Last night’s show before what was essentially a full house at The Pearl was clean and captivating, the sound warm and full-bodied even as Fagen's voice was strained and cut out when he reached for the high notes (“strained” is a word to use when describing Fagen onstage, as he tilts his head and grimaces during each vocal foray, leaving the audience to wonder if the 61-year-old artist is somehow suffering or simply inspired). Steely Dan fans “get” the band with such devotion that when Fagen’s voice falters, to be boosted by a trio of female backing singers, it is not a problem. The musicianship, forged by an eight-piece band featuring two saxophones, a trumpet and trombone, is that strong. One of the more demanding jobs in entertainment would have to be working as a touring musician in Steely Dan, considering Fagen and Becker refused to tour for two decades, in part because their complexities could hardly be adequately reproduced live.

The performance was a 90-minute delve into the band’s most familiar cuts over their 40-year career.
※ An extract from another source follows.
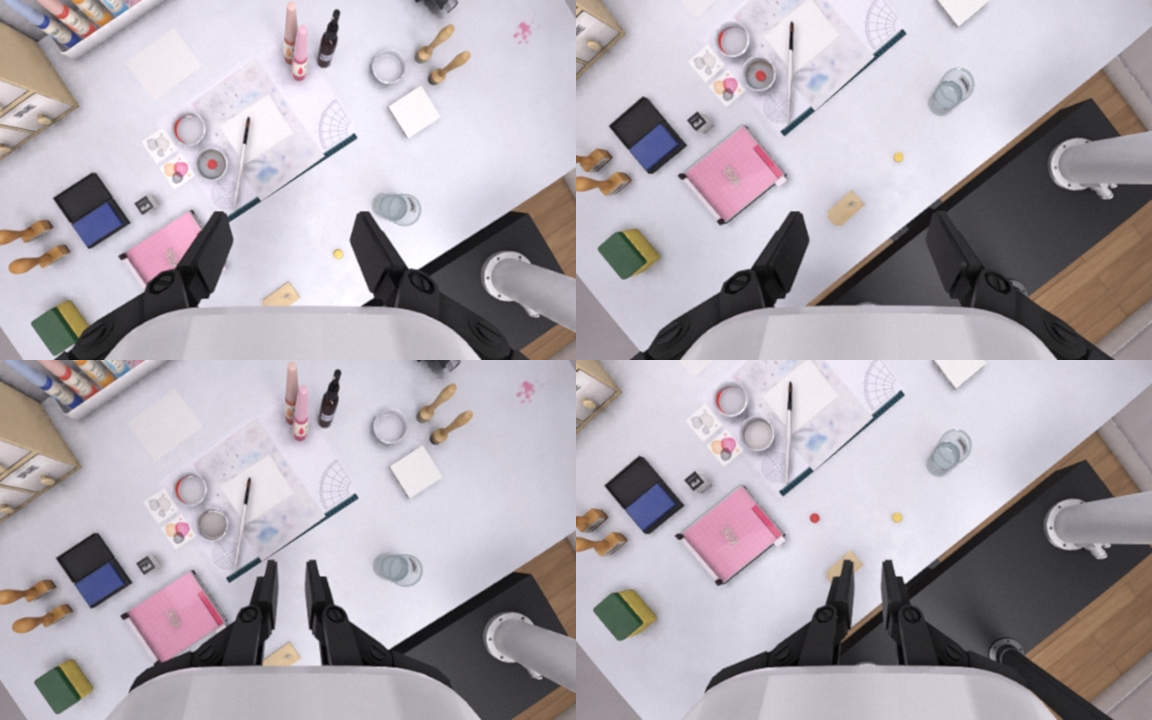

As Fagen said midway through the show, leading into “Dirty Work,” “We’re gong to play an old one now,” at which a fan near the front of the stage shouted, “They’re all old!”

“That’s right,” Fagen said, leering through his ever-present shades. “They’re all old.”

Fagen could have said the same for most of the audience. Steely Dan has the elusive 40-to-70 demo covered, as its fan base moves from recreational to medical marijuana use.

Even for casual fans, the songs were familiar from frequent FM airplay over the past three decades. In a measured, none-too-hustled procession, the band knocked out “Black Friday,” “Hey 19,” “Black Cow,” “Dirty Work,” “Bodhisattva,” “Do It Again,” “Peg,” “Aja,” “Daddy Don’t Live in That New York City No More,” “Josie,” “Don’t Take Me Alive,” “Kid Charlamagne,” and, for the too-swift encore, “Reelin’ in the Years.”

At that, the audience, seeming in a state of denial, hung for several minutes until the road crew began disassembling the stage set. Bummer. The show could have gone on far longer. But the guys in black carrying away the equipment performed the task deliberately and with great care, in the true spirit of Steely Dan.